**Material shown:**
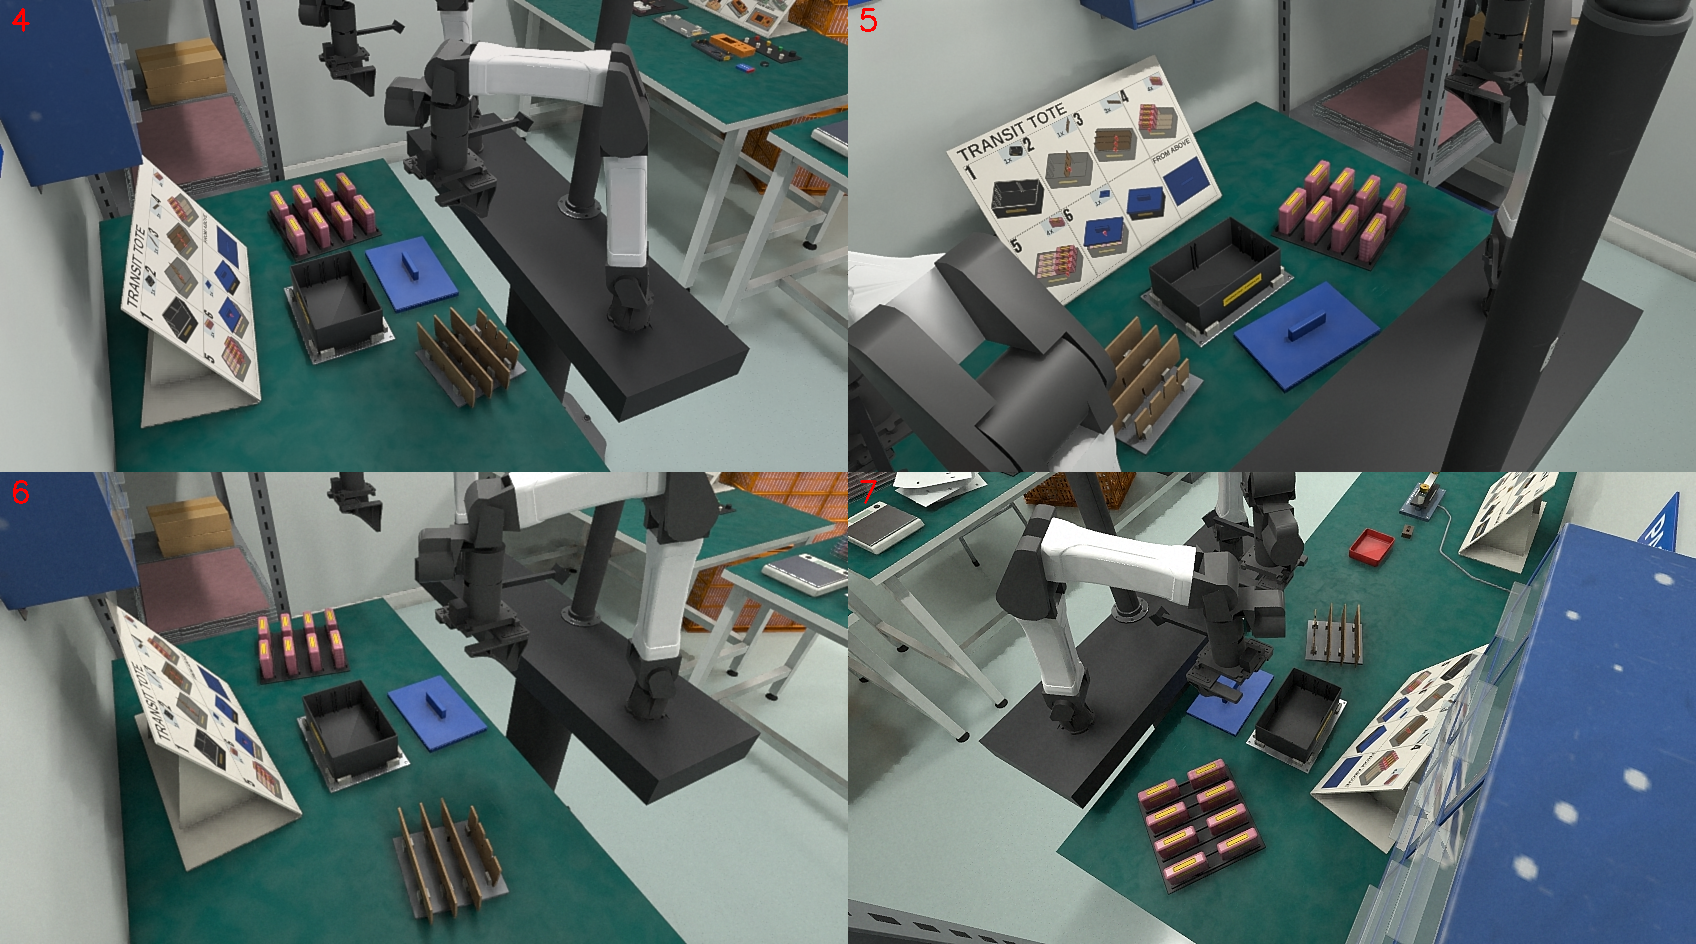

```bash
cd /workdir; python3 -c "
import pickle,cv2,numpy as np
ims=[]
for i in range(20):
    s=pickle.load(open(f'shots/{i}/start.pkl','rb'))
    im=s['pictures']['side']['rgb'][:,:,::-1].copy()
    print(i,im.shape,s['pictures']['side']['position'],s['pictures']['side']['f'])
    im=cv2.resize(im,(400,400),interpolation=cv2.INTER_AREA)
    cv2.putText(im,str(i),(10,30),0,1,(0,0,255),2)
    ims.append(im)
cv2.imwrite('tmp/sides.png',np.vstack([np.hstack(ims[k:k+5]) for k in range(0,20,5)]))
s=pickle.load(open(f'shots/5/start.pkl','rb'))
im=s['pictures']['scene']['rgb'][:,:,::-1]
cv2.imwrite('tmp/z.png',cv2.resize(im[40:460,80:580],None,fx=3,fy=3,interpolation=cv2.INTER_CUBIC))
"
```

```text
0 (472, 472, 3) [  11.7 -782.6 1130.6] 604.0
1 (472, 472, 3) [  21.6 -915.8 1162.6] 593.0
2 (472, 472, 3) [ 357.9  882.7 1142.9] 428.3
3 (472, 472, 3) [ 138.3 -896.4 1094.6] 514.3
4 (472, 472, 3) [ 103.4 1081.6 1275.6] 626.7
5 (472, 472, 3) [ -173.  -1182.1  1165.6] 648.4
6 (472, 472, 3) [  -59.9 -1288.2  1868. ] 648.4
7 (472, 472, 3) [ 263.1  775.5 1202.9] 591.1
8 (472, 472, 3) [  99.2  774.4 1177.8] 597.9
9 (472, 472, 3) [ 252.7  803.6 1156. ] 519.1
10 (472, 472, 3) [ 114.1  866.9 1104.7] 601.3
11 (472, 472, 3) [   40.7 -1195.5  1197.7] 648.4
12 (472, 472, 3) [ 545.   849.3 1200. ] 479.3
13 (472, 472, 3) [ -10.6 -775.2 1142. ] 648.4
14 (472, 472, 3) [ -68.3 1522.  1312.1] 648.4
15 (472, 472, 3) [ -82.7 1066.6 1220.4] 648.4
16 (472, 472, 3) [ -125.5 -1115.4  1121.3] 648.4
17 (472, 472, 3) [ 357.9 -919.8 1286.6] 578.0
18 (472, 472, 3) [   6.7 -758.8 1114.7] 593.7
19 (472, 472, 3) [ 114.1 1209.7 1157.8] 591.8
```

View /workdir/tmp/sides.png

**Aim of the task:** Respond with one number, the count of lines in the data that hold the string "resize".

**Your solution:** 2